Алексей Тарханов, «Коммерсантъ», о том, что дают детям школьные годы.
Когда тридцать лет назад я наконец-то окончил школу, я думал, что я окончил школу. Как бы не так! Потом я ходил в школу с детьми, хожу теперь и буду ходить еще лет шесть, пока не появятся внуки.
На собственных детях я проверил все варианты отношений ребенка со средней школой. Мой старший сын сидел дома до третьего класса — я исходил из того, что чем позже он столкнется с т. н. социумом, тем лучше. Меня очень за это порицали.
В результате он так и не освоил стихотворение «Ленин и печник», а ближе к выпуску сбежал в экстернат и явно недобрал не только школьных премудростей, но и желанного опыта. Теперь в далеком Амстердаме, в кабинете модной дизайнерской студии, он вспоминает пропущенные школьные классы как самые чудесные.
Младший сын был отправлен специально с целью социализации в дорогой и накрученный детский сад, в котором он социализировался целый год. Нас дважды вызывали к директору. В первый раз нам объясняли, как ребенка учат считать. «Это очень серьезная работа, — щебетала преподавательница. — Мы проводим детей через Мостик Сложения по Дороге Вычитания в Замок Умножения...» А до каких чисел вы доходите? «До пяти!» — гордо сказала математическая дама. Ну а окончательный удар мы получили, когда нас пригласили, чтобы поговорить об угрожающем отставании нашего сына.
«Я его спрашиваю: каковы признаки ежа! И представляете себе, что он мне говорит?! Он говорит, что у ежа — иголки!» — «А что у ежа, что? У ежа, уважаемые родители, — колючки!» Колючки, понятно?
Мы все поняли и забрали его в первый класс обычной школы, где он учился до тех пор, пока его одноклассники не стали мериться между собой предметами мужской гордости, а именно мобильными телефонами. И он перешел во французский лицей, где телефонами размахивают только русские дети, и то до тех пор, пока не поймут, что делать этого не надо.

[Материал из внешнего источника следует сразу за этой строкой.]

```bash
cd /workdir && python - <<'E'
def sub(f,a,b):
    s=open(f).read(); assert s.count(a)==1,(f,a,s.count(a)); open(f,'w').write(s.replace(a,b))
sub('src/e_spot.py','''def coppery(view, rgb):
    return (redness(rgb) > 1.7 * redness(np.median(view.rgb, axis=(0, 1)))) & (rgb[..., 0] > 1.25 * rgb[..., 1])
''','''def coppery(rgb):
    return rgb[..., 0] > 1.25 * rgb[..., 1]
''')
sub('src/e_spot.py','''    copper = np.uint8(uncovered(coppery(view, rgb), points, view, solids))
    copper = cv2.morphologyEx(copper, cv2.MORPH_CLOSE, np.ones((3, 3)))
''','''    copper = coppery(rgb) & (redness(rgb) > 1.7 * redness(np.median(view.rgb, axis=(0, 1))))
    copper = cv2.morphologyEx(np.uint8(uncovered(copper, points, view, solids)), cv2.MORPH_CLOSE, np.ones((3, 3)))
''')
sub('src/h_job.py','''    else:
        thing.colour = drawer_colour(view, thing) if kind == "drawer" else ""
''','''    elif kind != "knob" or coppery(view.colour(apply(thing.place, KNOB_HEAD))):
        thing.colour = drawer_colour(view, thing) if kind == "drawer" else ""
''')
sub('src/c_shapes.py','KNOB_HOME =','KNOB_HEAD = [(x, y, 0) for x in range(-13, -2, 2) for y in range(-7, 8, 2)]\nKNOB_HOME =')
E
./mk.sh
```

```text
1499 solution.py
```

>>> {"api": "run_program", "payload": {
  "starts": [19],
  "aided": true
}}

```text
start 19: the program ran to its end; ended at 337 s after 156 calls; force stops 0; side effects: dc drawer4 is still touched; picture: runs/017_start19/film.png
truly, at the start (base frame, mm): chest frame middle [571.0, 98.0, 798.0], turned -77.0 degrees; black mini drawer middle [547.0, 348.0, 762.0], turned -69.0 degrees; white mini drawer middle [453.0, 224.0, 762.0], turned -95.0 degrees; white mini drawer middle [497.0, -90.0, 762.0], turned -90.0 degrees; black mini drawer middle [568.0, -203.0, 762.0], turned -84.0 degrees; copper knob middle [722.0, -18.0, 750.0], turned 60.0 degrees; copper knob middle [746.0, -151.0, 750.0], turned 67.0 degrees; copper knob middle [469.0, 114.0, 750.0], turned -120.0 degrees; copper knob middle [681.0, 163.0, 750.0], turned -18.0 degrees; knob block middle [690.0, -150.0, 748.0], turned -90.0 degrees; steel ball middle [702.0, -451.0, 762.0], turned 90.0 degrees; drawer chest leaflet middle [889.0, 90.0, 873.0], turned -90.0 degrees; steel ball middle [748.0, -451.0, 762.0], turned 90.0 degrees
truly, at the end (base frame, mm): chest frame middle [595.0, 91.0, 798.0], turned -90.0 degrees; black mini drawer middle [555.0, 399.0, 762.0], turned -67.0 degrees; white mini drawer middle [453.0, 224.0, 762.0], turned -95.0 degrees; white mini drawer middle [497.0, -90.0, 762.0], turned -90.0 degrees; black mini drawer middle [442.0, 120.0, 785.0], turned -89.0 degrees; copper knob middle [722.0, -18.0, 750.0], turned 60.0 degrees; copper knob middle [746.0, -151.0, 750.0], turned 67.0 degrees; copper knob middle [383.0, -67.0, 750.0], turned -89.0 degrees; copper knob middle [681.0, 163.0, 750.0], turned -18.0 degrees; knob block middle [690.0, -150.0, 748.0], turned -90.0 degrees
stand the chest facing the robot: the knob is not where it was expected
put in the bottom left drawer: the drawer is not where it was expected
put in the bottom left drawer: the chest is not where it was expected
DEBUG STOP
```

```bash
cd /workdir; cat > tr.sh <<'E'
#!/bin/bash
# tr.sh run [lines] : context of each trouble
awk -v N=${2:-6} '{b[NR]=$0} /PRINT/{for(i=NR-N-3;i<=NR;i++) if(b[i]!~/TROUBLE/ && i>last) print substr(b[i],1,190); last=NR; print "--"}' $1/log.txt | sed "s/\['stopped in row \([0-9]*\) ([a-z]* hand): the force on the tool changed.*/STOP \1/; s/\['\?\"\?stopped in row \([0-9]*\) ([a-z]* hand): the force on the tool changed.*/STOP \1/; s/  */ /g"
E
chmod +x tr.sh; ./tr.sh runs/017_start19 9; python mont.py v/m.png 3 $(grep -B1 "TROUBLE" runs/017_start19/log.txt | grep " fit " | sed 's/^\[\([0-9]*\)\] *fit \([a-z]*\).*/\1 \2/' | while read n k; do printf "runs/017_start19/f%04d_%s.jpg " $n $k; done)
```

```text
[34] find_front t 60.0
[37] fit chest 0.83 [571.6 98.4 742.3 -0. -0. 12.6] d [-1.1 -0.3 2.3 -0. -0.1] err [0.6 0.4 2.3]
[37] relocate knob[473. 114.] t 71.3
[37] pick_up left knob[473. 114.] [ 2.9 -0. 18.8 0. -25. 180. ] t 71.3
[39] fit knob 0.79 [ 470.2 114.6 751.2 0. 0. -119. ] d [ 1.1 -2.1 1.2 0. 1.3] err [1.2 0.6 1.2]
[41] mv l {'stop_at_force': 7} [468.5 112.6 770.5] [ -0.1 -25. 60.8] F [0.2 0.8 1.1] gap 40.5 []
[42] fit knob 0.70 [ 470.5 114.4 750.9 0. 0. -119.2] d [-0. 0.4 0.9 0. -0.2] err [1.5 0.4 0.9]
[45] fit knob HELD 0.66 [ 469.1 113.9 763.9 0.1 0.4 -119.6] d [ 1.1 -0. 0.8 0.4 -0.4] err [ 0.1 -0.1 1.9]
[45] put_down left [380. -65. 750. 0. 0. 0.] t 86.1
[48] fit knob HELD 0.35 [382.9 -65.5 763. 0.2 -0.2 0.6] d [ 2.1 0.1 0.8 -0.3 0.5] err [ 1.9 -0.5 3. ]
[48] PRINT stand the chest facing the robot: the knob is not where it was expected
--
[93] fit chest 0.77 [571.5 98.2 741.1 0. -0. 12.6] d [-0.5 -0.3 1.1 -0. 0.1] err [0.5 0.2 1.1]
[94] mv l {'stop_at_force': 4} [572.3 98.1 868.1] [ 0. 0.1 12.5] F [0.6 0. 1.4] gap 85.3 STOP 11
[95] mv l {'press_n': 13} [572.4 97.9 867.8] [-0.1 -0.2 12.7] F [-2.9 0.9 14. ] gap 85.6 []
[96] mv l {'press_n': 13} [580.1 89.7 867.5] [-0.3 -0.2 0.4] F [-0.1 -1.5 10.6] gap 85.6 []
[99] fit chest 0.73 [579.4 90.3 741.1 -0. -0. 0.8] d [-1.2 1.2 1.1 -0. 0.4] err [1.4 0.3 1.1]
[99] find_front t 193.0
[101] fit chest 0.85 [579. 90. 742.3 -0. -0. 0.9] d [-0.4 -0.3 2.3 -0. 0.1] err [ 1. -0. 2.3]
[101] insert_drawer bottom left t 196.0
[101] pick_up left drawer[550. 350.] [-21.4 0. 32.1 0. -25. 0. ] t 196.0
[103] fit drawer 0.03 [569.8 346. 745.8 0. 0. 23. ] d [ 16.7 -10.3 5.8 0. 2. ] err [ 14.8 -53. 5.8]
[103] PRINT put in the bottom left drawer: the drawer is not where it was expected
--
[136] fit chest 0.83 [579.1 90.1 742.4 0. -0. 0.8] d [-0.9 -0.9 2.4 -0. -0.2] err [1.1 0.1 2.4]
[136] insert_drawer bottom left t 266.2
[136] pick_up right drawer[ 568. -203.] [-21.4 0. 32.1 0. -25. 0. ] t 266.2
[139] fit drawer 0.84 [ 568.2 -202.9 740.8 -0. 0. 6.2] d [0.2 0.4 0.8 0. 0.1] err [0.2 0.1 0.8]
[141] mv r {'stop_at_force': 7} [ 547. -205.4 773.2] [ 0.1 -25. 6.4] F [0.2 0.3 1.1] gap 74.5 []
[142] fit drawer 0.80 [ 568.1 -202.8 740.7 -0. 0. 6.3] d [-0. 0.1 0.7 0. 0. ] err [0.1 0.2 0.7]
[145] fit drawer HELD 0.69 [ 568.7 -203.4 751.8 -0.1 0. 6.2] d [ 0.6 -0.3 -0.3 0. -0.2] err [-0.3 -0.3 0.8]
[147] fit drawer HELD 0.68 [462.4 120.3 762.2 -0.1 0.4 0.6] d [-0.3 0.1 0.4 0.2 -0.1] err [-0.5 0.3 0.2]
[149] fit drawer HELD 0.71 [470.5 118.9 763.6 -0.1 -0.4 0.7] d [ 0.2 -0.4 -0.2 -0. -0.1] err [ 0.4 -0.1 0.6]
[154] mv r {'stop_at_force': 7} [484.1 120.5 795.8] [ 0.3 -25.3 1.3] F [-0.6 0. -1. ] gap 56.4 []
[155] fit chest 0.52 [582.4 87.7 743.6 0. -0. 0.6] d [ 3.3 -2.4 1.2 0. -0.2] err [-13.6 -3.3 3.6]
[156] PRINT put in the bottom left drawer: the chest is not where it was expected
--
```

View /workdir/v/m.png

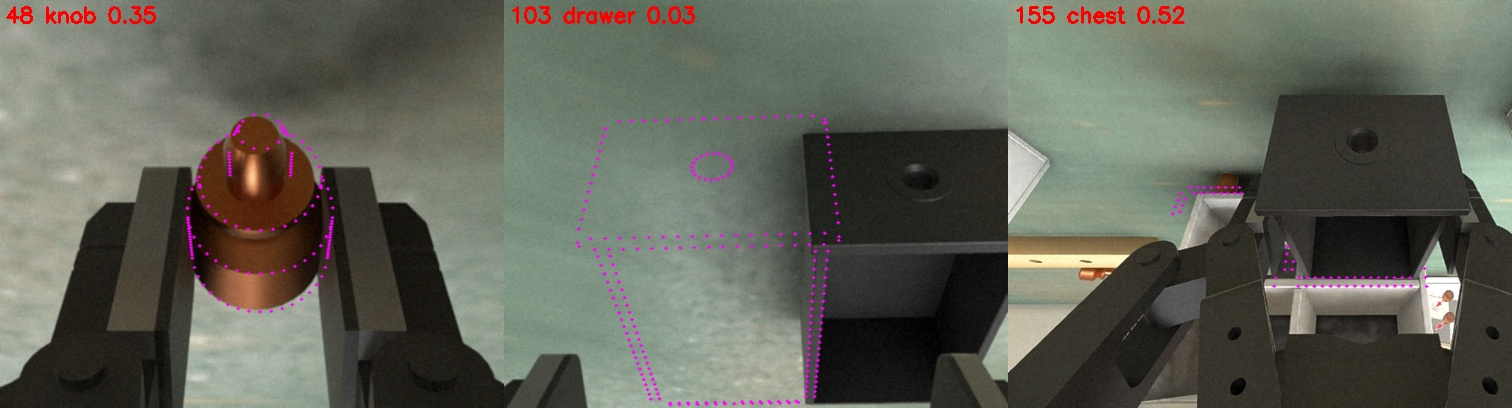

Моя дочка, не зная ни слова по-французски, после этого сразу пошла в лицей, где уже полгода пытается понять то странное гортанное наречие, на котором изъясняются преподаватели. Удивительно, но их это совершенно не напрягает и они готовы ждать года три, пока дочь не заговорит языком Расина и Мольера.
Словом, каждый и каждая из них мучились по-своему. Но ведь мучились и мы! Это была абсолютная дедовщина, когда каждый из нас в свой черед должен был пройти по всей Лестнице Унижений в замок Среднего Образования. Ради этого каждый из нас отправлялся в школы, где нас учили специальные люди. Хорошие и совсем плохие. Как я теперь с ужасом понимаю, единственные взрослые, с которыми мы общались так же постоянно, как и с нашими родителями. Они имели над нами удивительную власть, данную им неизвестно кем и по какому праву. Они нас учили множеству бессмысленных вещей и тем, которые были забыты наутро.
Секрет жизненного успеха никак не связан со школой. Он скорее состоит в том, насколько удастся нейтрализовать вредоносное влияние школы. Мне все чаще кажется, что это место, где детям в медицинских целях прививают социальные болезни, а уж выработают они иммунитет или погибнут, никому не интересно. Обществу они нужны обломанными. На этом, как вы помните, построена повесть «Норма» писателя Владимира Сорокина: каждый должен съесть свою долю дерьма, и, видимо, считается, что, если детей приучать пораньше, они научатся находить в этом вкус.
Единственный способ добиться того, чтобы дети полюбили школу, — это сделать так, чтобы дома им было еще хуже. В сущности, все в наших руках.